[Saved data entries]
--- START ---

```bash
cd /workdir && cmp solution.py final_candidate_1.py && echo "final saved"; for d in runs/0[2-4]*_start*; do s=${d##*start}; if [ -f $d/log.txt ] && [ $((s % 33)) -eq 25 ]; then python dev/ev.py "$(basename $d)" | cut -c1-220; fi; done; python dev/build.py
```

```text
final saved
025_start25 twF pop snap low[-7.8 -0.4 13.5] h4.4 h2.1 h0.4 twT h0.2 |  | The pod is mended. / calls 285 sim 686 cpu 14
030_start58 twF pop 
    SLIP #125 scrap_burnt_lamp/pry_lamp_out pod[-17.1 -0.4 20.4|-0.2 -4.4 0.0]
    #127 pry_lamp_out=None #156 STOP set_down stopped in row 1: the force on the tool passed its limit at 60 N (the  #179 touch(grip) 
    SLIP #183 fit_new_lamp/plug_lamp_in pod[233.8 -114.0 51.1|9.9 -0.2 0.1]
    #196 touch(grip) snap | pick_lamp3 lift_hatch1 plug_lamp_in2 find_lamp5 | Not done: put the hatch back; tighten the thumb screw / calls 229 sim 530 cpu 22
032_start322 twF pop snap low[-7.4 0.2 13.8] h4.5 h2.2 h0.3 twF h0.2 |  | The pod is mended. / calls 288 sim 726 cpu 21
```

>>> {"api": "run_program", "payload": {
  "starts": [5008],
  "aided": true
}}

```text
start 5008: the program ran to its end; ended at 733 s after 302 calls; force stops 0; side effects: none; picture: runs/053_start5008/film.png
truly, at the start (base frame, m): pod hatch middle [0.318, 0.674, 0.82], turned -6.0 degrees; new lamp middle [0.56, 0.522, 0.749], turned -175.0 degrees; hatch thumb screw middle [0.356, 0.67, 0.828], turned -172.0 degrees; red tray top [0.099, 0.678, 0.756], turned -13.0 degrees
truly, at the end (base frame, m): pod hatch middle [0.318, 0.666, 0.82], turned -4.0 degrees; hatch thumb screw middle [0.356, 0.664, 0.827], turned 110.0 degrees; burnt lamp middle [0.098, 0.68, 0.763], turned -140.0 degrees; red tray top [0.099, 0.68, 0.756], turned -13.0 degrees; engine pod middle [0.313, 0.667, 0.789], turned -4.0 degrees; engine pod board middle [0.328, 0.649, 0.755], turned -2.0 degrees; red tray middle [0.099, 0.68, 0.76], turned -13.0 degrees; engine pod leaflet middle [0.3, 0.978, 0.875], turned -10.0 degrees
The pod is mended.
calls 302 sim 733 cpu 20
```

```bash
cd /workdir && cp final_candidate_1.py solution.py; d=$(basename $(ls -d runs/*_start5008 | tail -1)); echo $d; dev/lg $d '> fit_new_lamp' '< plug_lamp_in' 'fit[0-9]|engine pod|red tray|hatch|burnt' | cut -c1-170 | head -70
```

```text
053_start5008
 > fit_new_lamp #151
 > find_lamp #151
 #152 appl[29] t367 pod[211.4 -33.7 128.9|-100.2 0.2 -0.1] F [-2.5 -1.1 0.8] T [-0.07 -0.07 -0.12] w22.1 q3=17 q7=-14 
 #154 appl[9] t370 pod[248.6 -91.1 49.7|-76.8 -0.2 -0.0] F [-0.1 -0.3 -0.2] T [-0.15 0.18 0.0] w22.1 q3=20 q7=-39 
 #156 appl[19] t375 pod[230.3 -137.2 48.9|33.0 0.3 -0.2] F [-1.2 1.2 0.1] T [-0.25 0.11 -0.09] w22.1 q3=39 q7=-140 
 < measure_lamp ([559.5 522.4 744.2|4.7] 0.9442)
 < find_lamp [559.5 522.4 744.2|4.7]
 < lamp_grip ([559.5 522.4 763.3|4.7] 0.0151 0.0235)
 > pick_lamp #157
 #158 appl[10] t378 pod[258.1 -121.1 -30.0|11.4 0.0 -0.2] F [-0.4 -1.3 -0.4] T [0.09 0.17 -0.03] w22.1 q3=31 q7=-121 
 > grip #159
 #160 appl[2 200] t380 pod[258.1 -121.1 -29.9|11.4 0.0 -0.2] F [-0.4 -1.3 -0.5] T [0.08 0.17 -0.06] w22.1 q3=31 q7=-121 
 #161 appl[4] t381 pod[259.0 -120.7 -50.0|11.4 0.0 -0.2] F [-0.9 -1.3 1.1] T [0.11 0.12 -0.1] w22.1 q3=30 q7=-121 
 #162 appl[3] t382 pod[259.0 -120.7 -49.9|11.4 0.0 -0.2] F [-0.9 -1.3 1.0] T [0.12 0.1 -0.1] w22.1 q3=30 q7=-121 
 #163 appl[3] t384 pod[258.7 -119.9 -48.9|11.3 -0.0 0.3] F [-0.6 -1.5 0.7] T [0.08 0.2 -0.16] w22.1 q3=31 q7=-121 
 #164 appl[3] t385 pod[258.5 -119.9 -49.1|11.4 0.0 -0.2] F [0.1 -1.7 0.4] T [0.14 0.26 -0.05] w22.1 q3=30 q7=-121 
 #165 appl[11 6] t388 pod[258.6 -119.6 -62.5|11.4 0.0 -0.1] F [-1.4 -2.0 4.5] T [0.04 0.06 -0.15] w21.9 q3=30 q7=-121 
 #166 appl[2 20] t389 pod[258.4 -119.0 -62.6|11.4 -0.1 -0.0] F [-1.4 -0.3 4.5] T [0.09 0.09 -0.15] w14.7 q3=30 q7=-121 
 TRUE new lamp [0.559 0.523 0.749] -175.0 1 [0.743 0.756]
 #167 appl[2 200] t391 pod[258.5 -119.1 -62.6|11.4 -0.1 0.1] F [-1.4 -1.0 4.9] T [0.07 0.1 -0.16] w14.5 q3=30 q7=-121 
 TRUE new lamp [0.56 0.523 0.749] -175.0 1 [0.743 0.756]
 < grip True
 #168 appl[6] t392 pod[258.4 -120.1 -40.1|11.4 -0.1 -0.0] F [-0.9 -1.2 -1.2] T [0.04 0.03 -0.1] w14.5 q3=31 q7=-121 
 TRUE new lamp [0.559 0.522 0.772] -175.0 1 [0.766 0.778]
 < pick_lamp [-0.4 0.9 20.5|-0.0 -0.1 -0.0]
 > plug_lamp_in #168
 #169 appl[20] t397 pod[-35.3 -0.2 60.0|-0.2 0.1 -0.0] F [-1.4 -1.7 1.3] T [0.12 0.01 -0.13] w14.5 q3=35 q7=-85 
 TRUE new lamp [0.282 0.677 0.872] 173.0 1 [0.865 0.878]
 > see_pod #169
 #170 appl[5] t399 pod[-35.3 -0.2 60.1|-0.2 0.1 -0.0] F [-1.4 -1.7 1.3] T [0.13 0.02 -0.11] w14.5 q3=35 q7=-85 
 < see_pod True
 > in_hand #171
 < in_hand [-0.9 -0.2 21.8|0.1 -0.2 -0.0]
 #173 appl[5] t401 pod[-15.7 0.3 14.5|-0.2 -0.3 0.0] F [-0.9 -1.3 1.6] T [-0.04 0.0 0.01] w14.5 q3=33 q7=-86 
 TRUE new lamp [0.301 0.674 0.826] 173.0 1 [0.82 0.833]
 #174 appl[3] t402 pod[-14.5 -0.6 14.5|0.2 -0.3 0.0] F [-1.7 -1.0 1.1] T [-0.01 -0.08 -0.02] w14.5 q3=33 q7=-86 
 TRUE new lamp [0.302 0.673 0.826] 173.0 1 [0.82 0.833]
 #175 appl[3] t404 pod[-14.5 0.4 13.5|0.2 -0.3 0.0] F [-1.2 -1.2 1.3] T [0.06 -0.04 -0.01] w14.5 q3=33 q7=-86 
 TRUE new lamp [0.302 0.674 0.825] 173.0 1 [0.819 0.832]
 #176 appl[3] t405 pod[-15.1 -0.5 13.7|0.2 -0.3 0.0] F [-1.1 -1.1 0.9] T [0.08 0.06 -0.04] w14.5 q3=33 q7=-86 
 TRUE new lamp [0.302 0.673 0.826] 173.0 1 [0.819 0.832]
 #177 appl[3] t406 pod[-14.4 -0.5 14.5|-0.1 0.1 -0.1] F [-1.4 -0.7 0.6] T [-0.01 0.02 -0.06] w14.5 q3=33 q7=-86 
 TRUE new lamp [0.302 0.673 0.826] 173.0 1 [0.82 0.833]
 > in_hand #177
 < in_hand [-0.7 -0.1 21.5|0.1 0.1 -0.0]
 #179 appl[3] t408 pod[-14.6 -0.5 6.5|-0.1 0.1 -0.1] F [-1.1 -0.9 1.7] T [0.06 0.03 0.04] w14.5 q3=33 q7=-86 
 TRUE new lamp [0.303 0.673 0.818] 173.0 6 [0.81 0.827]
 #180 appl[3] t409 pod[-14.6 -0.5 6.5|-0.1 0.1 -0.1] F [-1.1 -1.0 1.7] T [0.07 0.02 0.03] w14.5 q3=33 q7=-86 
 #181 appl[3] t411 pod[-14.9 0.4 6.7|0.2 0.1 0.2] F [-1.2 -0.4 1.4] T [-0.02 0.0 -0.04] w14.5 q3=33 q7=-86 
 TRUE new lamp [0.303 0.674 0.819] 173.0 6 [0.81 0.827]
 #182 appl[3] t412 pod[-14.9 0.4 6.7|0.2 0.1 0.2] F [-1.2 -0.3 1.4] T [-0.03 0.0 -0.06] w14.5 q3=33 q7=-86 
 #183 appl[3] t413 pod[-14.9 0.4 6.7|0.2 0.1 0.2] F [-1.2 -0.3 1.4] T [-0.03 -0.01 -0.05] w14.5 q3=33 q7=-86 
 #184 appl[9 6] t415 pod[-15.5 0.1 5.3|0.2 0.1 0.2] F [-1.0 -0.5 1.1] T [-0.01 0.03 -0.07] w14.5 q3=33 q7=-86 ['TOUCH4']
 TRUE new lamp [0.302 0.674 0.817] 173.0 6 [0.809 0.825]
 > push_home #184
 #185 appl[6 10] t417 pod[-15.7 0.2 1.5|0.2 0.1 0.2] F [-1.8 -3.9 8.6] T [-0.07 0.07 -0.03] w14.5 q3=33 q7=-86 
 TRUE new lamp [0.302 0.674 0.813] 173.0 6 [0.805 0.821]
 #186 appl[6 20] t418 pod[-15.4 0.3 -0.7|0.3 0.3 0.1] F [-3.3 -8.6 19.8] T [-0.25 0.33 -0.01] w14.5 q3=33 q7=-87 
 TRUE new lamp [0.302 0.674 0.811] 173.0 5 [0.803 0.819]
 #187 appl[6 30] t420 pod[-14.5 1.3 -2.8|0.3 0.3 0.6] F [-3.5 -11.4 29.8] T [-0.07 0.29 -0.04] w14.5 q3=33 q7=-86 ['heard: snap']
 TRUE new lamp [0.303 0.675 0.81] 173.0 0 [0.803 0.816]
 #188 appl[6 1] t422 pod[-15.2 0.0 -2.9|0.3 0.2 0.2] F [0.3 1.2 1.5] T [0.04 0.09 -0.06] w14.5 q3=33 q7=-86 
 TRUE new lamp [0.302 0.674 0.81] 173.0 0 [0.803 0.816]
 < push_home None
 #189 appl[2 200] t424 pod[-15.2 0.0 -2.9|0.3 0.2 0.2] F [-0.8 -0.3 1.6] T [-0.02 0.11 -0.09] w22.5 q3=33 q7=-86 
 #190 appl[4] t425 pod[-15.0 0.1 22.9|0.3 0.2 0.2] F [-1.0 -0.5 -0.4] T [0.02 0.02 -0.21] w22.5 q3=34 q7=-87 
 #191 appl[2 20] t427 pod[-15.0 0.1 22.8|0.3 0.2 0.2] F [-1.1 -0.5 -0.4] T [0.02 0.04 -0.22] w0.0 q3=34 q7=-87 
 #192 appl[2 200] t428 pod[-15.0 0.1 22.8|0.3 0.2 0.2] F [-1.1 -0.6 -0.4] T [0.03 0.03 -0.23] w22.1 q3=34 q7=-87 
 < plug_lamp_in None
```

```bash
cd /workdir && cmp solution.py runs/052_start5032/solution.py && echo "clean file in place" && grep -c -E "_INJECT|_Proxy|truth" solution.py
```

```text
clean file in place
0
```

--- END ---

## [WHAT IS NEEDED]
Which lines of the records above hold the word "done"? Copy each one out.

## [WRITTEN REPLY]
cd /workdir && cmp solution.py final_candidate_1.py && echo "final saved"; for d in runs/0[2-4]*_start*; do s=${d##*start}; if [ -f $d/log.txt ] && [ $((s % 33)) -eq 25 ]; then python dev/ev.py "$(basename $d)" | cut -c1-220; fi; done; python dev/build.py
    #196 touch(grip) snap | pick_lamp3 lift_hatch1 plug_lamp_in2 find_lamp5 | Not done: put the hatch back; tighten the thumb screw / calls 229 sim 530 cpu 22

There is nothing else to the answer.